Три недели спустя я последовал совету матери: как только мы решили обручиться, попросил Ирмгард Зайферт отдать пачку тех старых писем.
Она сказала:
— Ты хочешь их уничтожить. Так, что ли?
Хотя я, собственно, собирался всего лишь запереть их у себя, я сказал:
— Да, хочу освободить тебя от них.
Уже на нашей следующей прогулке вокруг Грюневальдского озера она отдала эту пачку. В лощинке на песчаном восточном берегу я сложил письма в кучу. Они быстро сгорели.
По дороге домой Ирмгард Зайферт обратила внимание на соответствующую табличку с надписью «Запрещено».
— Нам повезло, хорошо, что люди из лесничества не застали нас на месте преступления…
В увеличившемся благодаря телекинезу кабинете моего зубного врача матушка дала мне еще несколько полезных советов, прежде чем врач удалил металлические колпачки. На телеэкране в это время появилось нечто туманно-призрачное, возможно, это объяснялось тем, что фоном служил фильм о лыжниках. (Астральные тела совершали телемарк — приземление с выпадом.)
Матушка призывала меня пить меньше пива и поменять прачечную. Состояние моих рубашек ее явно не удовлетворяло. Она передала мне с того света дословно следующее: «Глянь-ка хоть раз на уголки. Они теперь совсем отучились гладить воротнички».
Потом она велела тщательно присматривать за одним из моих учеников, которому в начале лета в связи с предстоящим визитом «высокого гостя» может угрожать опасность: «Знаешь, мальчик, он такой же, каким ты был тогда. Всегда забегал вперед, ветер в голове, лез на рожон. Намаялась я с тобой…»
Я попросил прощения у матушки и обещал следить за Шербаумом. (С ним, кстати, ничего не случилось на площади перед Оперой, зато Веро Леванд могла похвастаться сильными ушибами и кровоподтеками.)
Зубной врач снял металлические колпачки. Я попытался продолжать диалог с умершими.
— Они ведь все еще живы, доктор. Хотя Крингс взял револьвер, который дочь положила на борт ящика с песком, он, как и Паулюс, стреляться не стал. На следующий день он созвал всю семью — стало быть, и Шлоттау и меня тоже — к себе в кабинет и признался, что потерпел фиаско, после чего ознакомил со своим решением, предварительно упомянув о самоубийстве Сенеки, равно как и о том, что смерть нам нипочем. «Я решил, — сказал он, — добиться победного перелома в другой области: посвящу себя политике!»
После этого я тоже принял решение — расторг помолвку с его дочерью. Он согласился, дав понять, что это его вполне устраивает. А Шлоттау, которого никто ни о чем не спрашивал, сказал: «Разумно».
Так закончились эти семейно-военные игры. Но если позволите, доктор…
Зубной врач был против вариантов на ту же тему, не хотел знать и о моем последнем объяснении с Линдой.
— Ваша песенка спета, дорогуша. Точка. Занавес. Добавления излишни. Как зубной врач, я ежедневно выслушиваю подобного рода истории о любовных треугольниках. Герои их изображают себя либо в исторических костюмах, либо в почти современных. И конечно, обязательно маскируют этот неизменный жалкий треугольник: иногда экономико-теоретическими рассуждениями, иногда религиозными, иногда даже уголовно-правовыми или налогово-правовыми. Однако все эти переодевания имеют лишь одну цель — замаскировать вечный треугольник. Прежде чем вы заставите нас присутствовать на свадьбе Линды и Шлоттау, давайте посмотрим лучше на лыжников, они оживлены: совершают телемарк, поднимают облачка снега, оставляют следы, смеются, а под конец выпьют свои питательные дрожжи «Ово». Словом, пора наконец похоронить вашу прежнюю невесту. Договорились?

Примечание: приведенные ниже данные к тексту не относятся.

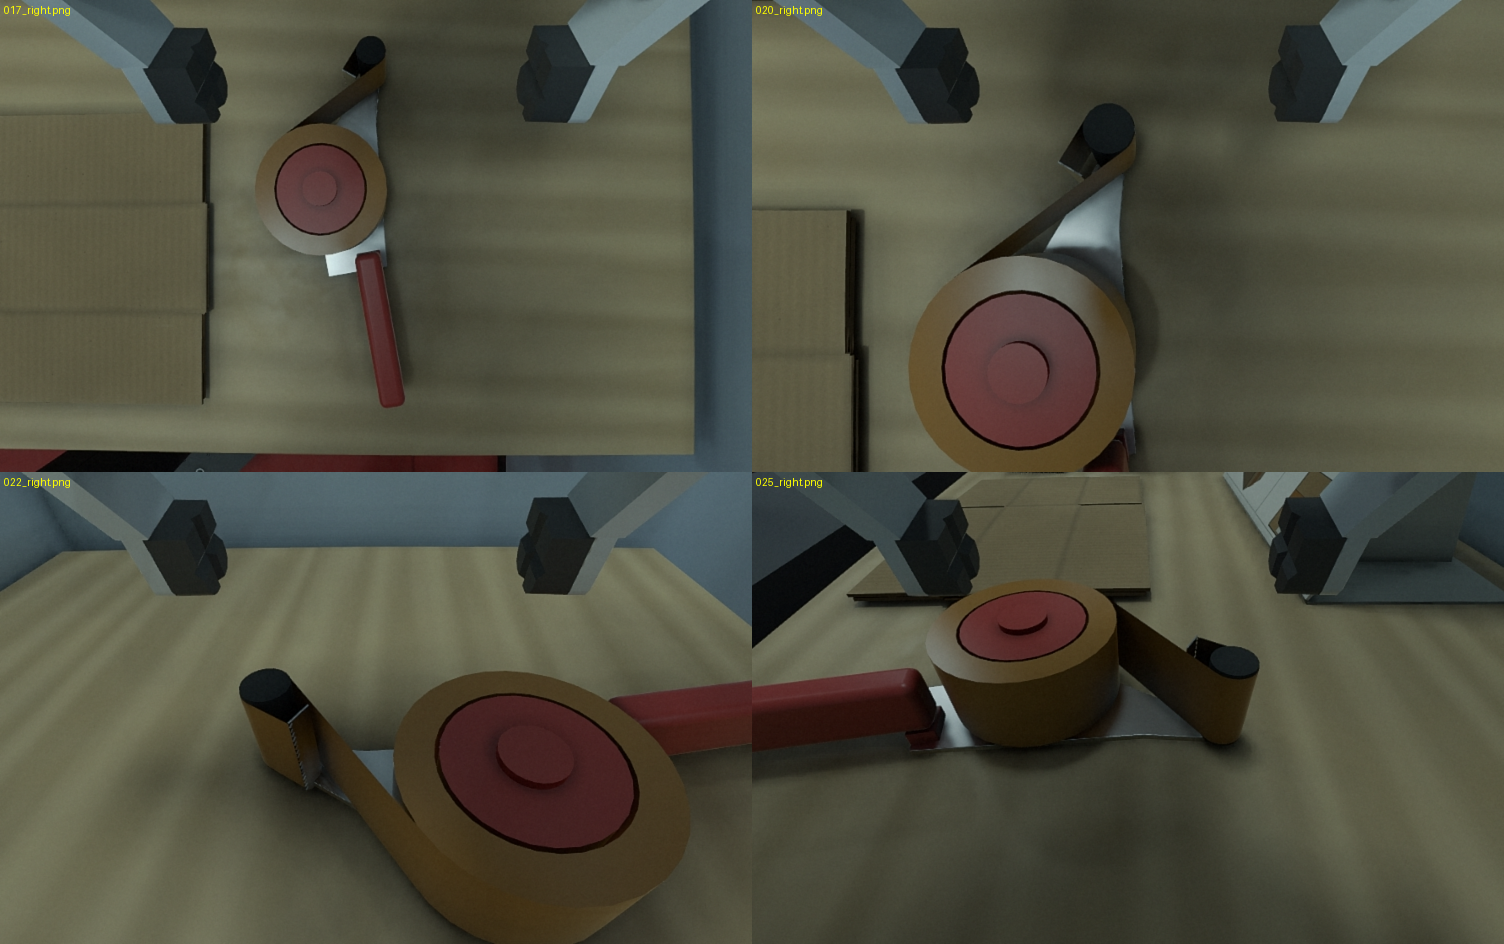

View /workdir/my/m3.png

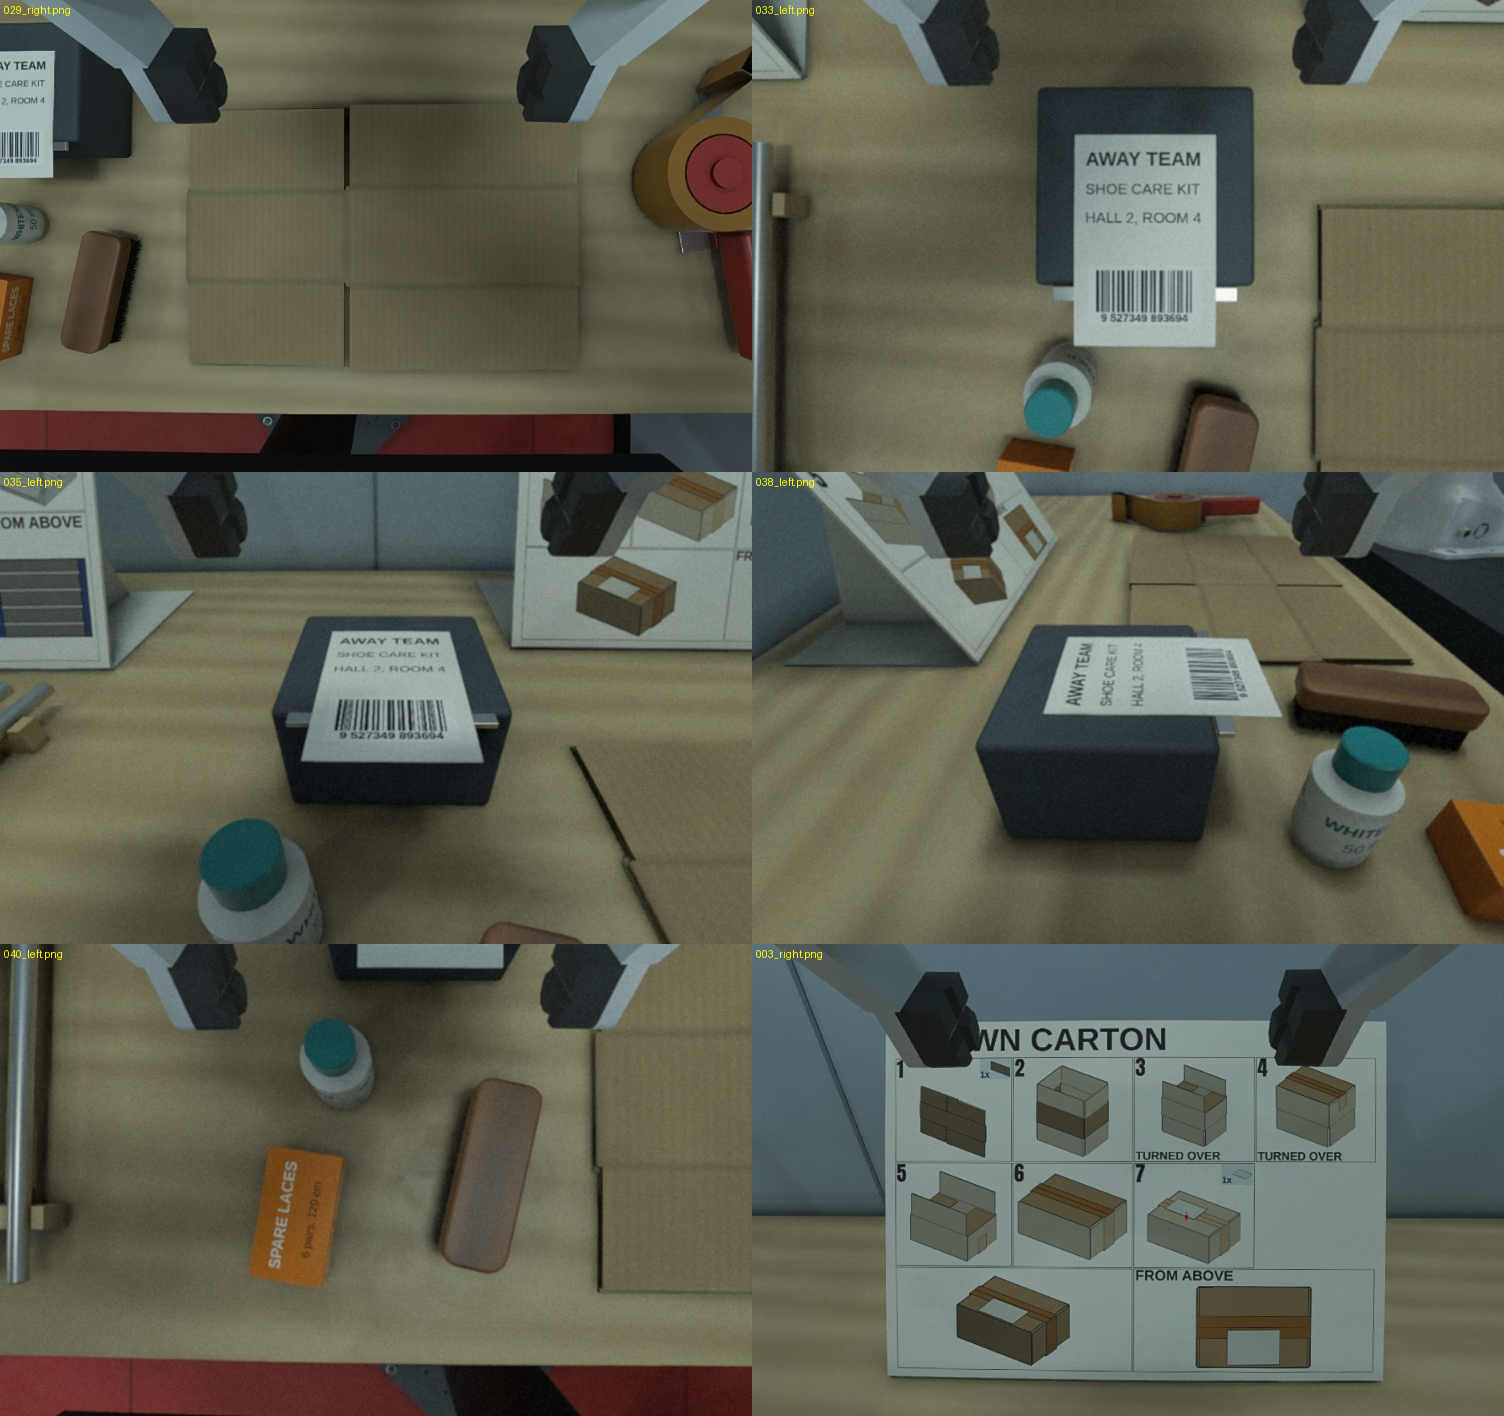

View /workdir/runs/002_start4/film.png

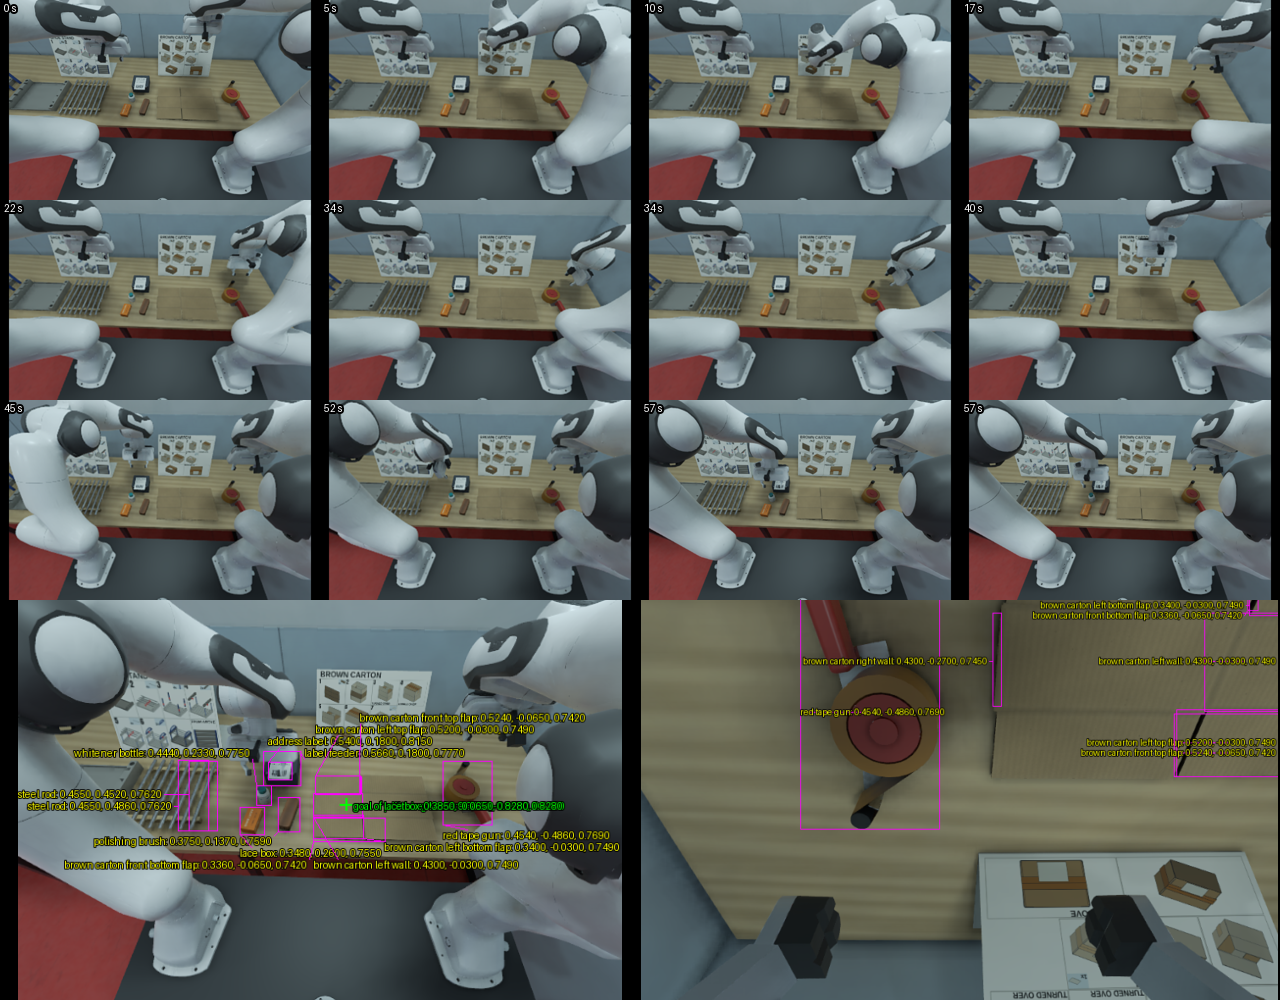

— Я сделал то же, что во времена Оны сделал художник Антон Мёллер из моего родного города с дочерью бургомистра, своей суженой.
— Значит, вы все же хотите рассказать еще одну байку?
Веро Леванд называет это «переключением». То время, что он приготавливал специальный цемент, высушивал мои обточенные зубы струей горячего воздуха, устанавливал два мостовидных протеза, я посвятил перенесению на экран телевизора, так сказать для сравнения, притчи о художнике Мёллере.
Я рассказал не только историю о классическом любовном треугольнике (мой зубной врач с удовольствием принес бы ее в жертву прогрессу), я еще позволил себе одновременно некоторые намеки на его личный треугольник. Разве могло укрыться от моих зорких глаз, что зубной врач — один из углов типичного старомодного треугольника? Ведь он разрывается между своей супругой, матерью его детей, и своей помощницей.